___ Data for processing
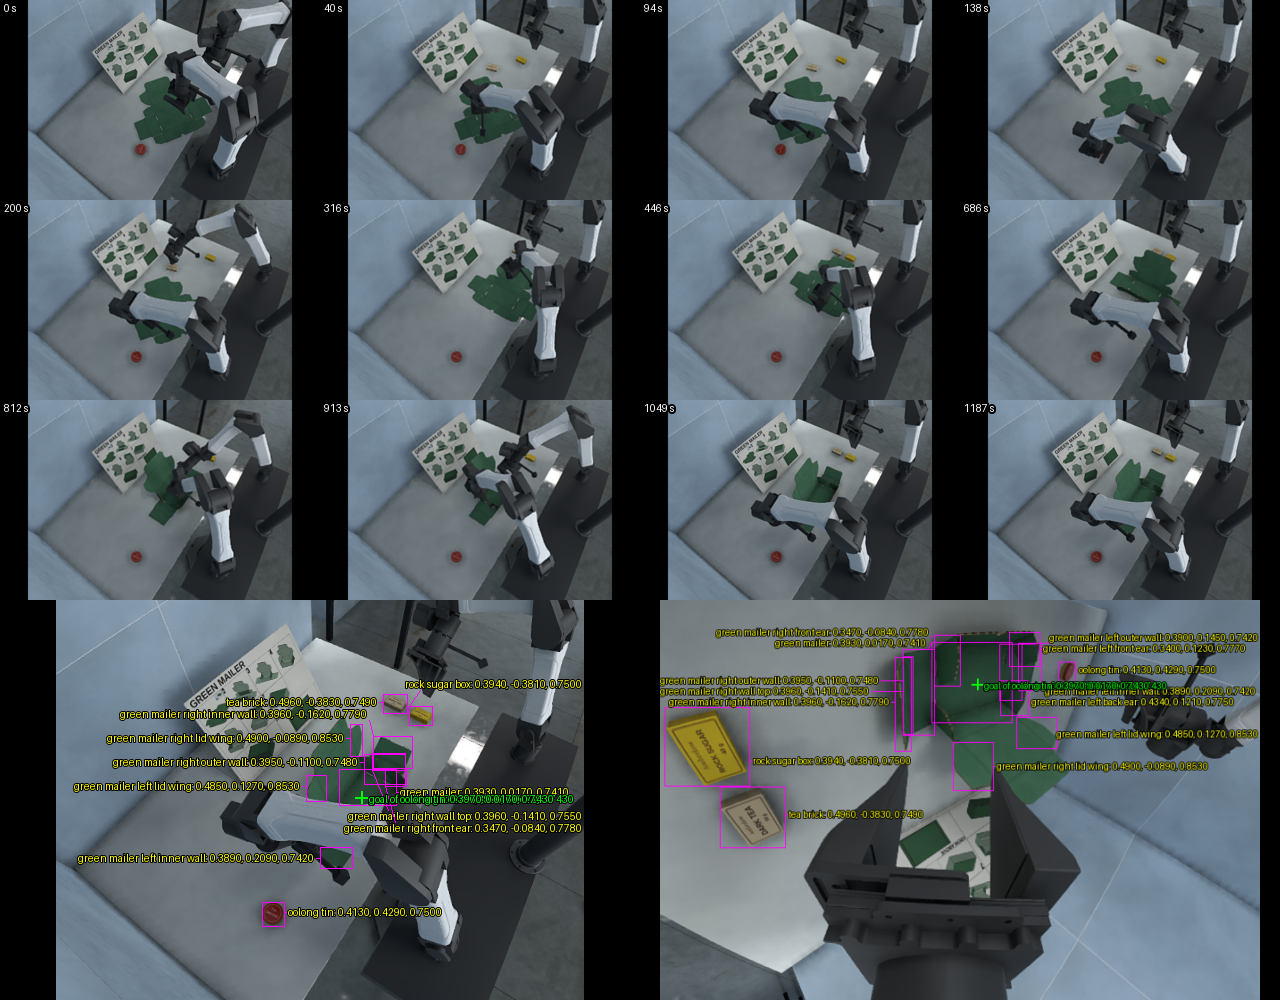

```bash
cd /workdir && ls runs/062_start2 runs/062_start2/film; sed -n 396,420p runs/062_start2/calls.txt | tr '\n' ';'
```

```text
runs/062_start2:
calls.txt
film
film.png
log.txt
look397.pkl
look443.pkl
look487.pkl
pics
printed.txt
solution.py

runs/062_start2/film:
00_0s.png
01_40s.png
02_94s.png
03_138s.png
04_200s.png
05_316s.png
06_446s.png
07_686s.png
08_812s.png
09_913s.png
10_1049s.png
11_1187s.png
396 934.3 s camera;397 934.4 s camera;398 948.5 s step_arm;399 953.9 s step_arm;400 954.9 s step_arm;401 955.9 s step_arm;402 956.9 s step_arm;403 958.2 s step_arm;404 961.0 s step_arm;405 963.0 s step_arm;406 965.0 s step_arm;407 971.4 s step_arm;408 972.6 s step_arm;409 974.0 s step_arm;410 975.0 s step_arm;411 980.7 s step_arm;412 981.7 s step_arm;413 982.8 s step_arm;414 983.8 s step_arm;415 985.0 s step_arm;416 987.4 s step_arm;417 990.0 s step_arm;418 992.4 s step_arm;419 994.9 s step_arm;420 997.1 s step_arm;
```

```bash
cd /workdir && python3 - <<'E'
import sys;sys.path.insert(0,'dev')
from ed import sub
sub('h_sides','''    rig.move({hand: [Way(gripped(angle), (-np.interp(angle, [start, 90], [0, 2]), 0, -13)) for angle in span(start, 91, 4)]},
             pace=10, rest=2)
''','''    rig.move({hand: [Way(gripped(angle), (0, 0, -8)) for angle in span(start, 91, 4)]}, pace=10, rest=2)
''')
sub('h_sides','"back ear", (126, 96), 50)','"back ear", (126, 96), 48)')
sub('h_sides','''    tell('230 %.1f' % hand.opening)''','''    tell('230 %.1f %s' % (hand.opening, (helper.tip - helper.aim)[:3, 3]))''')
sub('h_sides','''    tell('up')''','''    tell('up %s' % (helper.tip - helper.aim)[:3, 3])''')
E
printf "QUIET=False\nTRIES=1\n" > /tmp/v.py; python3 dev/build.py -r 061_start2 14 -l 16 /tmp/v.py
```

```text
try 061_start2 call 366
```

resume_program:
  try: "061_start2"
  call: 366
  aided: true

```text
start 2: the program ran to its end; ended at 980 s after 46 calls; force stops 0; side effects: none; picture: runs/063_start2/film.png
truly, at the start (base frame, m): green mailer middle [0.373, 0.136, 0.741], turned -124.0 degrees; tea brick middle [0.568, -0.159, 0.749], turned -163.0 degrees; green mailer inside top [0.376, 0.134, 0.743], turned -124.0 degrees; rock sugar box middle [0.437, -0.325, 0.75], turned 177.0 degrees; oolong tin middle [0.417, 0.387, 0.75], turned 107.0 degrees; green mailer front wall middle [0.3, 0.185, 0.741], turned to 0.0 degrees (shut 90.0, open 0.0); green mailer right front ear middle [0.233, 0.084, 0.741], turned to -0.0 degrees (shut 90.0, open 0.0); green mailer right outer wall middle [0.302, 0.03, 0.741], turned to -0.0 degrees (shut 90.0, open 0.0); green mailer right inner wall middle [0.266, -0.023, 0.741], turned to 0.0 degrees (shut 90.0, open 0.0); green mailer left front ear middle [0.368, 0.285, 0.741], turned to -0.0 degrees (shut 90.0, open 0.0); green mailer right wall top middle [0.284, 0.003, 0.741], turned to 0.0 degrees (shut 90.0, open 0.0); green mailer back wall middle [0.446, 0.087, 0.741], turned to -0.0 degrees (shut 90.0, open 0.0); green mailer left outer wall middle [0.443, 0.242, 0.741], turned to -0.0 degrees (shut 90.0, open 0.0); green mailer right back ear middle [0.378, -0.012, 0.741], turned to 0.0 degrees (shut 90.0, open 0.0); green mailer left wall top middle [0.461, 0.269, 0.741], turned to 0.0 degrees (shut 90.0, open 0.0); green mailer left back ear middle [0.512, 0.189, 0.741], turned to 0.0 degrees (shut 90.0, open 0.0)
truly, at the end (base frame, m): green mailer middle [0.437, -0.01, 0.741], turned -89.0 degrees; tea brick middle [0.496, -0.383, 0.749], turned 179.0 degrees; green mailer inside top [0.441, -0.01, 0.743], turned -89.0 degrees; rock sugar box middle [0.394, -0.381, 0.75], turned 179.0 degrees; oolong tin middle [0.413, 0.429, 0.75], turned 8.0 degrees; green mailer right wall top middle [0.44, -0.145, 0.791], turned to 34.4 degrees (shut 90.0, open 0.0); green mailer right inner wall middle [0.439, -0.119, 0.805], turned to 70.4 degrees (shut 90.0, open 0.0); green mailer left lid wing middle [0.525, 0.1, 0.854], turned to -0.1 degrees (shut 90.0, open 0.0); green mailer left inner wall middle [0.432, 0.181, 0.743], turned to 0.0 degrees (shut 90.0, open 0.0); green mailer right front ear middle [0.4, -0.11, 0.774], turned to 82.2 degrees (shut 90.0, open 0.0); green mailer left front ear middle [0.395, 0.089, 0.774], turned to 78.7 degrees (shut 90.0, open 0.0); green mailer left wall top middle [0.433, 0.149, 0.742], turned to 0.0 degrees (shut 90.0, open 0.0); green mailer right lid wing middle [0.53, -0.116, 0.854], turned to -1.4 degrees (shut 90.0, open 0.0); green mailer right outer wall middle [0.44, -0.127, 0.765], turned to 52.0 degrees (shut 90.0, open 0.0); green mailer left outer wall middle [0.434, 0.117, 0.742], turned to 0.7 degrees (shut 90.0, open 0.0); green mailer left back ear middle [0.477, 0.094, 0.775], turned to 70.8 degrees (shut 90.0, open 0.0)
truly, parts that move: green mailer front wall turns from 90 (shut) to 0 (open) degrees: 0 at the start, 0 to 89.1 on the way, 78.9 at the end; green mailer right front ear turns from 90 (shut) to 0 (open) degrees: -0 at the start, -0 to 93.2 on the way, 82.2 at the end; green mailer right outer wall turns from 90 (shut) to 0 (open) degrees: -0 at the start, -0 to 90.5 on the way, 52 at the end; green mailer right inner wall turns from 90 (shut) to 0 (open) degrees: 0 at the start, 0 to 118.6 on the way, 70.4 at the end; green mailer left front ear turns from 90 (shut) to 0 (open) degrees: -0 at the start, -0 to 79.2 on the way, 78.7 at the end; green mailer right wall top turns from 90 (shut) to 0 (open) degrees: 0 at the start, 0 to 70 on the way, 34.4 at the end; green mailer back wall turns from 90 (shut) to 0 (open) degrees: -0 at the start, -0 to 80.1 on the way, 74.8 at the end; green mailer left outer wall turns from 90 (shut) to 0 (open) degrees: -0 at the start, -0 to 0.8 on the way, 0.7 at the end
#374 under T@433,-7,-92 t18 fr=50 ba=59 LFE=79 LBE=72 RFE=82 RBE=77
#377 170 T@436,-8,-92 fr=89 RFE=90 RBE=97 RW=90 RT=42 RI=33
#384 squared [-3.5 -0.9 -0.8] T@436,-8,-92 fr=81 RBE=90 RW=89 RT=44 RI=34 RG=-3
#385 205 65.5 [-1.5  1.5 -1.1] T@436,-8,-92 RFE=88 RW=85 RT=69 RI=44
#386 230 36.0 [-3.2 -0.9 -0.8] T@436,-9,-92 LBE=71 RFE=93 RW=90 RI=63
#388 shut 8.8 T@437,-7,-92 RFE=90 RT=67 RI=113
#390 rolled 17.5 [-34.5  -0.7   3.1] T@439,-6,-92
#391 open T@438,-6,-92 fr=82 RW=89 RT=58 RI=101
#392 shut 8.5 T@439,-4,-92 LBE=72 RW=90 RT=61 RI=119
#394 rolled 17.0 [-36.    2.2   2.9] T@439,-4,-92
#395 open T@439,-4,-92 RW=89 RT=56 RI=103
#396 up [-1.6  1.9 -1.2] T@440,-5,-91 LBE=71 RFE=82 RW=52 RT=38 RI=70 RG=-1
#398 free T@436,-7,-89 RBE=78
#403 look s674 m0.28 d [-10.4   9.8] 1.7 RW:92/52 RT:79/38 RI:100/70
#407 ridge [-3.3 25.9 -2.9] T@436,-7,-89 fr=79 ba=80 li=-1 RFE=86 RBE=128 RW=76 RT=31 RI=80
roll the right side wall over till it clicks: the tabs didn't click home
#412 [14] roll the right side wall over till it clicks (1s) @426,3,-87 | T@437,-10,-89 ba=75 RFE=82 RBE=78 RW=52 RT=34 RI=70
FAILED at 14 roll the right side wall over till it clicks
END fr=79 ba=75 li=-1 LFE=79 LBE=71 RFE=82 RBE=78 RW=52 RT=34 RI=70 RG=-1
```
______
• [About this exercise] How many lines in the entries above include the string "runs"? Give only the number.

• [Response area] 4